Mozart tel qu’en lui-même ! Et cela grâce aux choix et à la mise en scène de Michael Haneke : " Cosi fan tutte " dans toutes ses facettes !

On le sait, Mozart est de ceux – comme Molière ou Shakespeare en littérature – qui restituent de l’homme, des péripéties de son existence et de sa réalité essentielle, l’indissociable dualité : la comédie et la tragédie. Vivre en homme, c’est (faire) rire et mourir !

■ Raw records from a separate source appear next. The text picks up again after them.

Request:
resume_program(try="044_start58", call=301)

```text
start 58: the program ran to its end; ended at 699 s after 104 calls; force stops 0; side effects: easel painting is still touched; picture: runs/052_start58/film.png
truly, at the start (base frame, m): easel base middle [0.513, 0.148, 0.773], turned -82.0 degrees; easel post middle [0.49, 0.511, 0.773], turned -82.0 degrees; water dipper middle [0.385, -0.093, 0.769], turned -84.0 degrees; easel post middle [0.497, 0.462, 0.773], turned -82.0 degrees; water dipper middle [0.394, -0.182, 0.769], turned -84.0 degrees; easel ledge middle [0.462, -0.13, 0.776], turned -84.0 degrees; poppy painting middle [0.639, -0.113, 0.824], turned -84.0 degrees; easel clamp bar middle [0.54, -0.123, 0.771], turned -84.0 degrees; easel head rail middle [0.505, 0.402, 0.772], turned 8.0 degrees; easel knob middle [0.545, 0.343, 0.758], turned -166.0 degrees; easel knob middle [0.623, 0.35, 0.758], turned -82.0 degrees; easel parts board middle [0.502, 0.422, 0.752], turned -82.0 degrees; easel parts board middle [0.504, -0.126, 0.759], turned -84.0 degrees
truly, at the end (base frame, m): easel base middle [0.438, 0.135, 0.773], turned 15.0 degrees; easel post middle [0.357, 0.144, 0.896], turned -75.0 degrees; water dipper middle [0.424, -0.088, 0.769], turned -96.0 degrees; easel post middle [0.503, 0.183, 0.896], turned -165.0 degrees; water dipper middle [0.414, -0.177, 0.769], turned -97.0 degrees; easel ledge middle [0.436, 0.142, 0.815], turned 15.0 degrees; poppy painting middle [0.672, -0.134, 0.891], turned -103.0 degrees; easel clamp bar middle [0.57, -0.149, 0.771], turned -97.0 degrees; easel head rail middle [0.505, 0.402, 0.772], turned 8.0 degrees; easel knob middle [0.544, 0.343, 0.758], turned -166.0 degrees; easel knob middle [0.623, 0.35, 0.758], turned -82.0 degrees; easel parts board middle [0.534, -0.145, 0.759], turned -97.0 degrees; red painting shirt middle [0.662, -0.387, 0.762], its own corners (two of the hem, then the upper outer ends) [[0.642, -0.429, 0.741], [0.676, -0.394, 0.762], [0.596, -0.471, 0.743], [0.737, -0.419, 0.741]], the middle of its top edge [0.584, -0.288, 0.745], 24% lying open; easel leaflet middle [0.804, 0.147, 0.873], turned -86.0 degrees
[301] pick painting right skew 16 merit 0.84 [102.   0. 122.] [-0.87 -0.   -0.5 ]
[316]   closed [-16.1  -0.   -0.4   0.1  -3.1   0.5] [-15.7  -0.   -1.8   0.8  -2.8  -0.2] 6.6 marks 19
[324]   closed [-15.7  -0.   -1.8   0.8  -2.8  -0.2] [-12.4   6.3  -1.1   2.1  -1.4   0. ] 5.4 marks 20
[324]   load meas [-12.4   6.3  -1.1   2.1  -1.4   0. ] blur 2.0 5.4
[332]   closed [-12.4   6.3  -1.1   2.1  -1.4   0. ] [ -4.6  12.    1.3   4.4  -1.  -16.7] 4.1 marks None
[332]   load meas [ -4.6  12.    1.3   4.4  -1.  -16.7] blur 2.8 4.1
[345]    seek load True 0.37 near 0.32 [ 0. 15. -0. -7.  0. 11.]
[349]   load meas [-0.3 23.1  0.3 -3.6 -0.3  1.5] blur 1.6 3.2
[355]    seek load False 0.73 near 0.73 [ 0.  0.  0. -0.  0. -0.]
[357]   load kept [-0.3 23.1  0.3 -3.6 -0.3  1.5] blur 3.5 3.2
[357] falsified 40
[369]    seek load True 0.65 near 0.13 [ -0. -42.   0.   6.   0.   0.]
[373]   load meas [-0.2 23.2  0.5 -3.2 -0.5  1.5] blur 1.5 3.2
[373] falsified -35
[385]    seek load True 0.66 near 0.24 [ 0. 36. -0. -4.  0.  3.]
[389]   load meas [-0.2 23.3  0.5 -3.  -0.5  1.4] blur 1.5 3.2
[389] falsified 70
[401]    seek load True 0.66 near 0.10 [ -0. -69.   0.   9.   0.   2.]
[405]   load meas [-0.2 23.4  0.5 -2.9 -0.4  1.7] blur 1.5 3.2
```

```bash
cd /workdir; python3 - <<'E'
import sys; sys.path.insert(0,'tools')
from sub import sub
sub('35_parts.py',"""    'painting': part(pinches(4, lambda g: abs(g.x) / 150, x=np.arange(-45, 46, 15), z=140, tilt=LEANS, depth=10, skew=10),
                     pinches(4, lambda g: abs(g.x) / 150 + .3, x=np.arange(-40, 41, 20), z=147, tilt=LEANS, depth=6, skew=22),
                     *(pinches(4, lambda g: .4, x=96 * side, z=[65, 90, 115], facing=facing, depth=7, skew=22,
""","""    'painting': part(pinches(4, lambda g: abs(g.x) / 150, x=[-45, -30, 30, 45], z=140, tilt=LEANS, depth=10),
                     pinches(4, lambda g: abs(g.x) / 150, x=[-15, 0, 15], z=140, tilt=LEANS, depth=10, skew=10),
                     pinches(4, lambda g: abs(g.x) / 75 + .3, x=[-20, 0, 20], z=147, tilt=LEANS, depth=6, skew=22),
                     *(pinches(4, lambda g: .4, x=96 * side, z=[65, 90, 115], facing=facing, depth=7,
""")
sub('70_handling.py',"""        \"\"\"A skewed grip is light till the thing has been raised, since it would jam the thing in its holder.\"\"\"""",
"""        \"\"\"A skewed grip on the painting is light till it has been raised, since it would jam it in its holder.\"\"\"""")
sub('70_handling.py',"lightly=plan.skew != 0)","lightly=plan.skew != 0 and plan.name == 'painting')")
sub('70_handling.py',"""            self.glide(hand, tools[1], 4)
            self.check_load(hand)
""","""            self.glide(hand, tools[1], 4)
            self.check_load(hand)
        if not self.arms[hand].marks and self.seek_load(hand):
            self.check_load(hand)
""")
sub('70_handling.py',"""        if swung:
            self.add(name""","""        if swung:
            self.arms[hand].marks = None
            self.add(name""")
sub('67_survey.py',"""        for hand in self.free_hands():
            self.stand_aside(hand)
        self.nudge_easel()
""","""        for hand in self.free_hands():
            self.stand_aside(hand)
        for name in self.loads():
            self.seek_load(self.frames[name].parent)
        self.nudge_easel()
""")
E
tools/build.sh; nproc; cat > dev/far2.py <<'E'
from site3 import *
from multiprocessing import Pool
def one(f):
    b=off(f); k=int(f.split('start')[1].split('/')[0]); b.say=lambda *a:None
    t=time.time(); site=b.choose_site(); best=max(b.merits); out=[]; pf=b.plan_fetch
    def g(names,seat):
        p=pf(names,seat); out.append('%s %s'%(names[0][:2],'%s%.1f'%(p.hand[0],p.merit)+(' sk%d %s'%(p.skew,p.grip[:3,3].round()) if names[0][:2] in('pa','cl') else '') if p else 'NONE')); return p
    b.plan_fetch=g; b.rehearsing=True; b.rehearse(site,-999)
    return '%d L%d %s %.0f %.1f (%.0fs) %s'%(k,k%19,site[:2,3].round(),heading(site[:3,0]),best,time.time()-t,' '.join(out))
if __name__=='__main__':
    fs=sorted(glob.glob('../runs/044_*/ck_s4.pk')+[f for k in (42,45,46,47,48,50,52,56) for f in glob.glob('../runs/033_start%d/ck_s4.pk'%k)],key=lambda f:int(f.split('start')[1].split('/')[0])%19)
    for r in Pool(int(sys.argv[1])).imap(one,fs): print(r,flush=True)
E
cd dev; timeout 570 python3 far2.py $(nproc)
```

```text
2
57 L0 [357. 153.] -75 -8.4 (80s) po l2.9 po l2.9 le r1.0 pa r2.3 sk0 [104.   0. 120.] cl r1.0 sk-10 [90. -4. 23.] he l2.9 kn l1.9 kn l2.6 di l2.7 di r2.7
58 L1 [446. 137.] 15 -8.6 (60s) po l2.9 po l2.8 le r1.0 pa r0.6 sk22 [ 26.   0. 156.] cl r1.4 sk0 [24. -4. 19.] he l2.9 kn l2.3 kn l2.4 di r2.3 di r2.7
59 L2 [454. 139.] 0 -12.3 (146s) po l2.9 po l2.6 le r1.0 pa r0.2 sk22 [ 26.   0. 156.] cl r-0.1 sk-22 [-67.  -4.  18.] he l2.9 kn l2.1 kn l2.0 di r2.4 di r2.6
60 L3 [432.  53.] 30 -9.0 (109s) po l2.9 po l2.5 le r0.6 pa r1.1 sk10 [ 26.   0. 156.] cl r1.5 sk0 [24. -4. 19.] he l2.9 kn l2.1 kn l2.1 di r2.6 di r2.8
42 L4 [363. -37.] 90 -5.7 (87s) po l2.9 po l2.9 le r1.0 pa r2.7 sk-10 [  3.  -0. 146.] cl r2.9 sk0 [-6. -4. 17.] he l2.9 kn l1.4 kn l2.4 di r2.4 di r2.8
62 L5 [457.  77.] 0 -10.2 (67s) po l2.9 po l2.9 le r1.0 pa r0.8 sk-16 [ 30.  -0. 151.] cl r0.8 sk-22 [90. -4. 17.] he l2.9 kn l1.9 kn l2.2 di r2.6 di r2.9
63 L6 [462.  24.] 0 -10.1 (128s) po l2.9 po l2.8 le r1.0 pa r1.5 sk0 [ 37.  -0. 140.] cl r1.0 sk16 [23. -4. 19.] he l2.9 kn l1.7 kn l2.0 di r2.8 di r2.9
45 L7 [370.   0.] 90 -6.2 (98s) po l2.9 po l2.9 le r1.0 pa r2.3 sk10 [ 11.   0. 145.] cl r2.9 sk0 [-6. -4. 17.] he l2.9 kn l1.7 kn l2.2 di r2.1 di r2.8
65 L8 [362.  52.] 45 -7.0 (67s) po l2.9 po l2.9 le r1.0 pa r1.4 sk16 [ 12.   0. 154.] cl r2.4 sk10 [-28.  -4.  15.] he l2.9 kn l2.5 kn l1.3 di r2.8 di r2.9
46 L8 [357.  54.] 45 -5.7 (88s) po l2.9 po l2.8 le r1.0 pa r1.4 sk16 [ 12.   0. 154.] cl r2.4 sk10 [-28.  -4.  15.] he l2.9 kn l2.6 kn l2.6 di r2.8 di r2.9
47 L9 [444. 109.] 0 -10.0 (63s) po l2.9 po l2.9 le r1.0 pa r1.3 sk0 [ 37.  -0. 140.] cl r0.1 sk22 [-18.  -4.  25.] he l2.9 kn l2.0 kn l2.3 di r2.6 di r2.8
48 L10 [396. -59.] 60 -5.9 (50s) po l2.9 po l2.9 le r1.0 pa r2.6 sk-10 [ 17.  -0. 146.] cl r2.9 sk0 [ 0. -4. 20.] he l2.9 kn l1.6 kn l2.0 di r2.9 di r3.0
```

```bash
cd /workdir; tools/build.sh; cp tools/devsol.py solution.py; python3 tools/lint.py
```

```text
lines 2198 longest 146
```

Rares sont les metteurs en scène qui réussissent à représenter réellement cette perpétuelle coexistence. Ils surexposent l’une ou l’autre de ses composantes : et l’on rira OU l’on s’affligera.

Pour cet opéra dont la conclusion " heureuse " - les couples un instant compromis se sont reconstitués – ne masque pas combien il a confirmé les points de vue les plus pessimistes ou les plus cyniques quant à la valeur de nos engagements sentimentaux – en l’absence de leurs promis, et comme cela était " prédit " par le " philosophe Alfonso ", " elles " ont fini par céder aux " assauts " de leurs prétendants -, Michael Haneke a fait des choix judicieux, les a merveilleusement concrétisés, et surtout dans une vision d’ensemble d’une extrême et remarquable cohérence.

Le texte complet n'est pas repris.